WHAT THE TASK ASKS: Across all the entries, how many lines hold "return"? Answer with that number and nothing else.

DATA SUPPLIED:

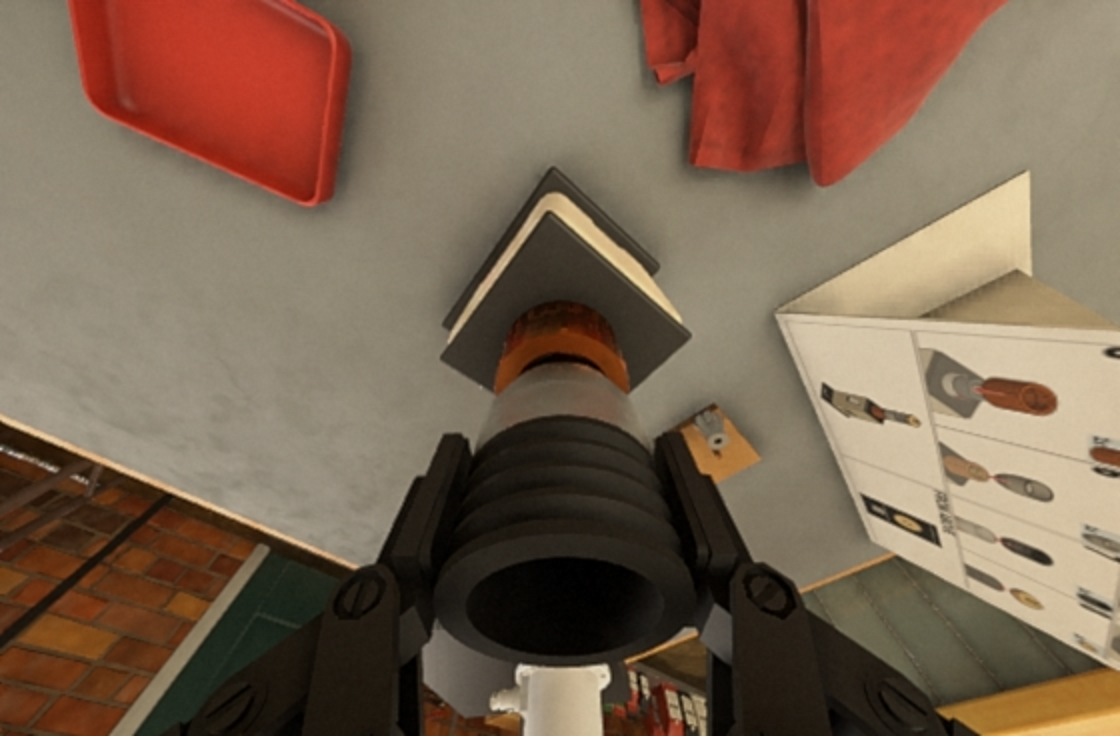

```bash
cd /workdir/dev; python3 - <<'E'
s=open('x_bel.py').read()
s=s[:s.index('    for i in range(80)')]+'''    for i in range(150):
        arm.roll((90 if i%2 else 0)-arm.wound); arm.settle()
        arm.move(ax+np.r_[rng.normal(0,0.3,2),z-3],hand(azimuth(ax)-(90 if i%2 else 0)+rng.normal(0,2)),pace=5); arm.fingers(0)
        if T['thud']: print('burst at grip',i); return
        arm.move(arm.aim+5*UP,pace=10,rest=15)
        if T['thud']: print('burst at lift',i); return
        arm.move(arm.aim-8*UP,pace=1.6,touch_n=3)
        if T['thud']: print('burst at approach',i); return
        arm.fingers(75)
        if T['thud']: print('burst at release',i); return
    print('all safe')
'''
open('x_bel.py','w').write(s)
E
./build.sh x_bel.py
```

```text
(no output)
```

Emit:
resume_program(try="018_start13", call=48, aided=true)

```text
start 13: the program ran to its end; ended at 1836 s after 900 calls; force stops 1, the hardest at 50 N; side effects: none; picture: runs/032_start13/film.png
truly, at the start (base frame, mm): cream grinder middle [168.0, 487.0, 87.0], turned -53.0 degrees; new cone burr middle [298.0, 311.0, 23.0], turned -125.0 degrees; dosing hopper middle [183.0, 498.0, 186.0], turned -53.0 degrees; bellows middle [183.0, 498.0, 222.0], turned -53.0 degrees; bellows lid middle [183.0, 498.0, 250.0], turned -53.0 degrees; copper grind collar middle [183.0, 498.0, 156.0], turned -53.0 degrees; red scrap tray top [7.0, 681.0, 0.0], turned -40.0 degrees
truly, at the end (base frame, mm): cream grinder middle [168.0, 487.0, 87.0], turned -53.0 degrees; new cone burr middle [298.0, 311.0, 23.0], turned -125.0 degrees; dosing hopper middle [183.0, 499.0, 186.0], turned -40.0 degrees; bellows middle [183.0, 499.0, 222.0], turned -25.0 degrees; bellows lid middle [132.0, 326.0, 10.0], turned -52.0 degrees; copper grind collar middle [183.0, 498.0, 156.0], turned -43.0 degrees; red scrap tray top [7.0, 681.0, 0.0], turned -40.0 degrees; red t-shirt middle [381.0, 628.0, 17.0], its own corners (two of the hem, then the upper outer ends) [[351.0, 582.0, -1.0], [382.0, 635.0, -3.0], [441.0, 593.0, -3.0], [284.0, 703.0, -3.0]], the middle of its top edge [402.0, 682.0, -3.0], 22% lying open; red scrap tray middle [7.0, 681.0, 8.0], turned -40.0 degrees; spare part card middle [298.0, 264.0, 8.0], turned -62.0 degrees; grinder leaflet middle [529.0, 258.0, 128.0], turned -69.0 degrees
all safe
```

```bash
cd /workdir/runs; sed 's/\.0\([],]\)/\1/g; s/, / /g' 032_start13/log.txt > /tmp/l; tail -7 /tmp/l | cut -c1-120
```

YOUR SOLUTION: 4